Yes, there are matters that are properly the subject of federal
action — interstate air and water pollution, and care for our
national parks and wildlife refuges being a few examples. What we
need is a civil debate about regulatory reform that assigns the
federal government responsibility for truly national matters, and
ensures that states and localities take the lead for handling
regional and local matters.
TAS: Is it possible to be both
pro-big business and a conservationist?
ROB SISSON: It’s not only possible to be
pro-business of any size and a conservationist. It’s essential to
be pro-business of any size and a conservationist. No conservative
should want environmental stewardship to be left entirely up to
government. Government can’t do it all, nor should it. We can have
a strong economy AND a clean environment, but business
technological innovation and entrepreneurship will be the key to
aligning economic drivers with environmental goals. Many
environmental issues are complex technical questions. To borrow a
quote from Mark Twain, business can find cost-effective answers to
complex technical questions before the bureaucrats can get their
boots on. As a self-organizing mechanism for allocating resources,
markets multiply human intelligence. What conservatives can do is
show citizens how market-based approaches to environmental
stewardship will work better for the economy and the environment
than top-down, overly centralized, overly prescriptive
regulation.
TAS: How can conservatives retake the
conservationist mantle from the radical left?

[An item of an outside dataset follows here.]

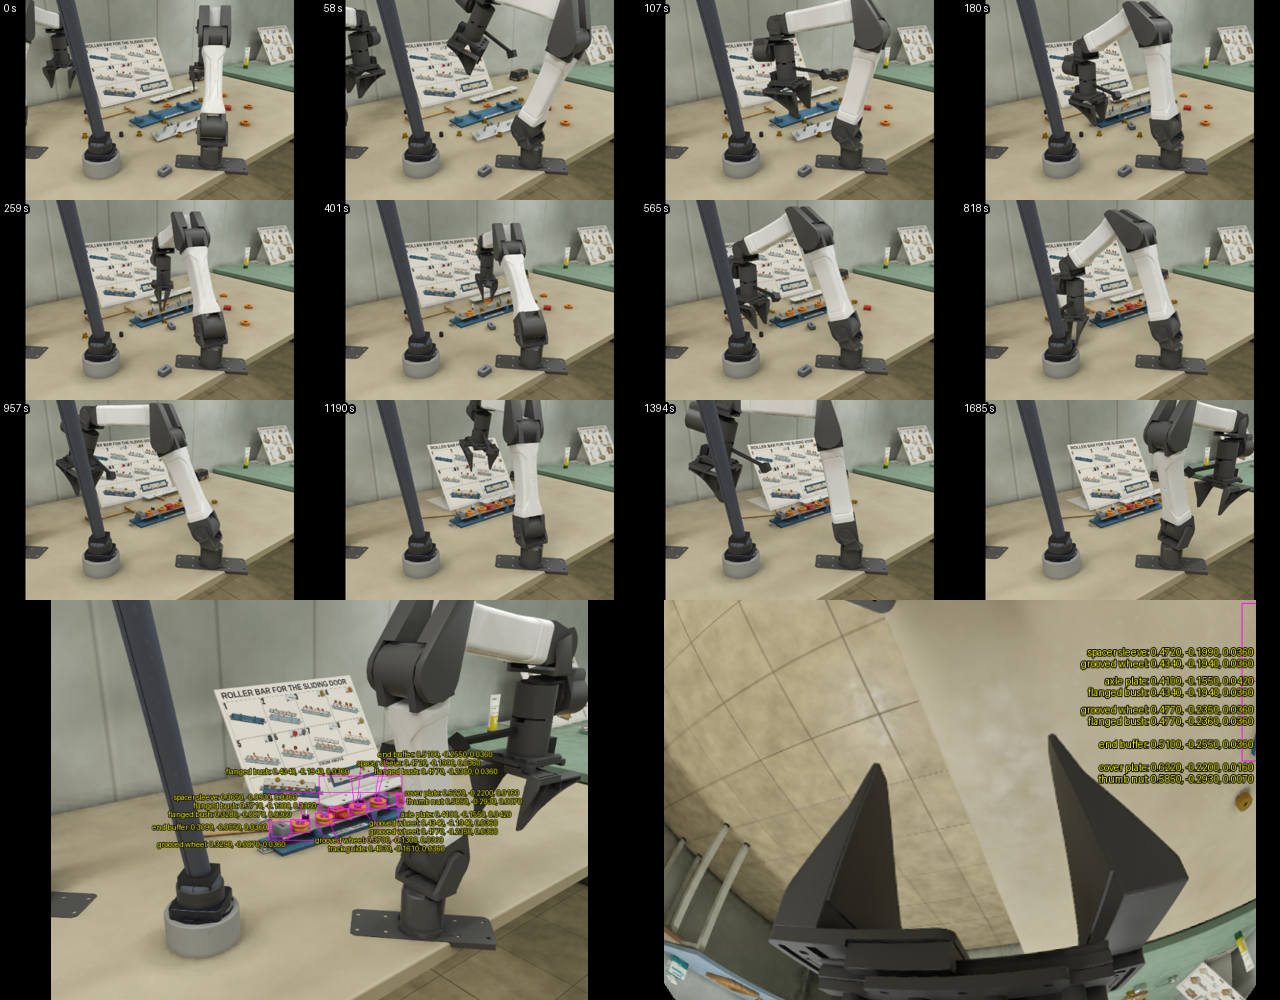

ROB SISSON: Get back into the game! Don’t let
liberals monopolize the field of environmental stewardship ideas!
Rediscover Edmund Burke’s and Russell Kirk’s ethics of
intergenerational equity and the inseparability of freedom and
responsibility. Show citizens we care about clean air, clean water,
and protecting parks and other open spaces. Develop a set of ideas,
based on conservative ethics of limited government, support for
markets, and a prudent acceptance of facts and risks. Then take the
debate to the liberals and convince the voters.
This will take some courage on behalf of Republican and
conservative leaders in Congress. A tiny, but very vocal part of
the base will never accept that conservation is conservative. And
there are very powerful political donors whose wealth and income
are dependent upon the continued ability to download the cost of
pollution to the public. By the way, President Reagan called this
“the destructive trespass of pollution.” Ending this trespass
should be a libertarian value as well.
I’ve told more than one member of Congress that he or she can be
this generation’s Theodore Roosevelt, remembered and revered a
century from now. All it takes is one person.
We all need clean air and clean water, we all cherish the parks
and wide-open spaces that forged America’s history, defined our
culture as a freedom-loving, enterprising people, and inspire with
their exceptional beauty. Conservatives can show America how we can
be good stewards of our great nation.